RRCHNM and Covid-19

Like every other organization everywhere in the world, here at RRCHNM we are feeling our way forward during this year of the Covid-19 virus. George Mason University is closed and we’ve been booted from our offices, so we have moved to 100% remote work. Between the various virtual connections we have — Basecamp, Slack, WebEx, Zoom, email, and good old-fashioned phone calls — we’ve managed to say connected and we continue to work on our many digital projects.

I would be lying if I said that this transition has been seamless or easy for us. Each of us feels the stresses of this moment in different ways and at different times — sometimes several different ways on the same day. We’re finding new locations in our homes where we can work, figuring out how to balance our own health with the needs of those we love, and trying to get used to never seeing one another except as little faces on a Brady Bunch style screen. None of us is old enough to have lived through a moment like this one, so we are creating new benchmarks on a daily basis. A few of us report being just as productive as ever, others less so.  For now, what we can do is what we can do.

We are very thankful that our various external partners have been so flexible with their expectations of us and have been willing to accept adjusted work plans and in some cases to extend funding windows. Without that flexibility, we’d really be struggling. With expectations adjusted, we are on schedule and on budget.

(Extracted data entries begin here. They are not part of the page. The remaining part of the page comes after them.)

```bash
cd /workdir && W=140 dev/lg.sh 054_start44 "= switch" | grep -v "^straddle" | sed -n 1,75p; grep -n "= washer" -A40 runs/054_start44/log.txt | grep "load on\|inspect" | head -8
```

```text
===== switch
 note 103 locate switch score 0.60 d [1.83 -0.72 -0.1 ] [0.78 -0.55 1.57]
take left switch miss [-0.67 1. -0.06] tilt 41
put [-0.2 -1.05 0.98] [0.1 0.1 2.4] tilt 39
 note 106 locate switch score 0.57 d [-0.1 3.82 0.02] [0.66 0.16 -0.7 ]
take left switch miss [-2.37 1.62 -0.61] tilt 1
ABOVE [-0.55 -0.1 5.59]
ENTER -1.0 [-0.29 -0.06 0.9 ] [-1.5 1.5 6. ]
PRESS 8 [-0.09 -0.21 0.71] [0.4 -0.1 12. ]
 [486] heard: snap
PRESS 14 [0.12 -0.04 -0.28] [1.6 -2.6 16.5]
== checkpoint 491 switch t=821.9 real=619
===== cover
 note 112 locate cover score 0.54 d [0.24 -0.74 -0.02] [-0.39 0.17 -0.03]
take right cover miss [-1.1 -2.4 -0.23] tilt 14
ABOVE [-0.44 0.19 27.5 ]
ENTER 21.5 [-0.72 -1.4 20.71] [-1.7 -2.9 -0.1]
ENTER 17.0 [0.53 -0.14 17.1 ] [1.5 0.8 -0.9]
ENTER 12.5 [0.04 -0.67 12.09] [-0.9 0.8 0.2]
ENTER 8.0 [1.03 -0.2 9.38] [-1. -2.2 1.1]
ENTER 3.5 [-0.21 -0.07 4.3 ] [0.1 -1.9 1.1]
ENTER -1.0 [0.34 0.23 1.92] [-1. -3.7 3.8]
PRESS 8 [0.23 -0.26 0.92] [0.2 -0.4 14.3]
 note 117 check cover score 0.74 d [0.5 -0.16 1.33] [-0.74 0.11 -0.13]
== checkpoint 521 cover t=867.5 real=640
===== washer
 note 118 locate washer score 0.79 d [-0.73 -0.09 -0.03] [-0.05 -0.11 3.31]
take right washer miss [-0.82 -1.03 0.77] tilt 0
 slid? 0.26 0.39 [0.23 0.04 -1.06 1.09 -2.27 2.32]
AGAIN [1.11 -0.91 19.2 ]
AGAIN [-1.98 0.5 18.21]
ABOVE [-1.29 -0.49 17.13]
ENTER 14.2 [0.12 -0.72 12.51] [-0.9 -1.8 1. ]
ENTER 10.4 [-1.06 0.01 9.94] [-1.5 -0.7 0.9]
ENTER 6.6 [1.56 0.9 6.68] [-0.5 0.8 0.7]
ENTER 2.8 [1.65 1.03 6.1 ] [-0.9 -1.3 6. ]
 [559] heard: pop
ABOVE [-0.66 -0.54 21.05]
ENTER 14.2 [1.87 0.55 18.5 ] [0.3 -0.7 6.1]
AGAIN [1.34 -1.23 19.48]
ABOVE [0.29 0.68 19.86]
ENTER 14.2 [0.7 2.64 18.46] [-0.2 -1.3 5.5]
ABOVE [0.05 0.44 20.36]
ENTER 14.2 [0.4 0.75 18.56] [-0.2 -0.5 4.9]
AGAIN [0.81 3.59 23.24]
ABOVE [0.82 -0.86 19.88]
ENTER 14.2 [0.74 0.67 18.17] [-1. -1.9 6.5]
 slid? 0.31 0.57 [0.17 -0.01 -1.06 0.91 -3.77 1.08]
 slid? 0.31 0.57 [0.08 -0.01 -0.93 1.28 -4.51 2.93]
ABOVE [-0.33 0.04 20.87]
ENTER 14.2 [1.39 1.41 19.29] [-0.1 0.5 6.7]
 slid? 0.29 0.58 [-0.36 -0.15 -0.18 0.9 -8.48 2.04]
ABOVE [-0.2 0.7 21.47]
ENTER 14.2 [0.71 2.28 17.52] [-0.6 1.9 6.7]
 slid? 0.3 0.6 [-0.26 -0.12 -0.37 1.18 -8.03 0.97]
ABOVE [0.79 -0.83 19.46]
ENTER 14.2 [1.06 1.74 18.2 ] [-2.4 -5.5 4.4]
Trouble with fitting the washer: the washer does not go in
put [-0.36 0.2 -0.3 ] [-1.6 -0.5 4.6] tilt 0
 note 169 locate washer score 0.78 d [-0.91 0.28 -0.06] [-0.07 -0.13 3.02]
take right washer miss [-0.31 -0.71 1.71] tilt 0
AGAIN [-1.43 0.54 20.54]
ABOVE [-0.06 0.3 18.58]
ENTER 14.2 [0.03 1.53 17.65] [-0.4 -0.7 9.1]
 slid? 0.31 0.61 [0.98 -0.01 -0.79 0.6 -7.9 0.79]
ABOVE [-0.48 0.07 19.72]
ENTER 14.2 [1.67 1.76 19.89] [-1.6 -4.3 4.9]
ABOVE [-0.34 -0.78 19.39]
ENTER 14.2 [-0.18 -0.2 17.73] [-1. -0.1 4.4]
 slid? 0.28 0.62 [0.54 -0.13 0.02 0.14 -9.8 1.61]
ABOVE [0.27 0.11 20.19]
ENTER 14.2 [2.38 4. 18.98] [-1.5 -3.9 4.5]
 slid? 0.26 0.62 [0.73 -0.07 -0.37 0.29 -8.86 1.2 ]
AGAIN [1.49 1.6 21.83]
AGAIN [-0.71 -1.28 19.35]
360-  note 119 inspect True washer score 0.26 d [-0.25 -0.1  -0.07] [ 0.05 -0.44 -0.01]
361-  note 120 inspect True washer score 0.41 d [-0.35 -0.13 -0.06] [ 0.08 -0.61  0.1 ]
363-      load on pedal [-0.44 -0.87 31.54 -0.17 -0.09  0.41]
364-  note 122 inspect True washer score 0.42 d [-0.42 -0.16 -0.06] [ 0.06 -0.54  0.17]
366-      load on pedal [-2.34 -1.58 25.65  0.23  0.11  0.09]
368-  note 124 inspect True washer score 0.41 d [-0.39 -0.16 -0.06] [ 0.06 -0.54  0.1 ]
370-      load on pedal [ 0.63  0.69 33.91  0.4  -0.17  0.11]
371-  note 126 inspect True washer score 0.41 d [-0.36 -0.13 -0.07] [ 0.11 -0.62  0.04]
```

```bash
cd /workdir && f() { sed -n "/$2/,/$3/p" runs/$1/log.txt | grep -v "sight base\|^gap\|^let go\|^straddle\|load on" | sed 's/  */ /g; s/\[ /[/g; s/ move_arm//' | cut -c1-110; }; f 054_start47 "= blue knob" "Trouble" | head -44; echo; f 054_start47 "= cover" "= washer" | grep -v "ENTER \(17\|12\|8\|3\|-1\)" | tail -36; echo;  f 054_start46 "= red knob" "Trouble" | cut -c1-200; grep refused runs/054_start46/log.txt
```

In addition to keeping up with our existing work, we have our own responses to the Covid crisis. The first of those is that we are in the process of standing up a new collecting history project in the vein of past projects like the September 11 Digital Archive and the Hurricane Digital Memory Bank. The “Pandemic Religion” project will collect, preserve, and contextualize the major changes happening to American religious congregations and institutions in response to the COVID-19 pandemic, and grows out of the prior work in religious history by RRCHNM Director Lincoln Mullen and our partner in crime, Prof. John Turner from Mason’s Department of Religious Studies.

We are also pleased to be providing back end support to the Covid-19 Archive project at Arizona State University. RRCHNM is assisting this excellent project with site planning, site hosting, and general project support as it gets off the ground and we are very happy to be collaborating with Mark Tebeau and his team.

Finally, we are working hard to support K-12 and college teachers with the many educational projects we have created over the years. Making history education resources available for free to a broad audience was how RRCHNM started 25 years ago. Who knew how important that mission would be today when students can only access learning resources online?

When the new year began none of us could have predicted a moment like this. We’re happy to be doing our part to help collect and preserve the history of this moment and to help teachers, students, and parents navigate a new world of online only learning.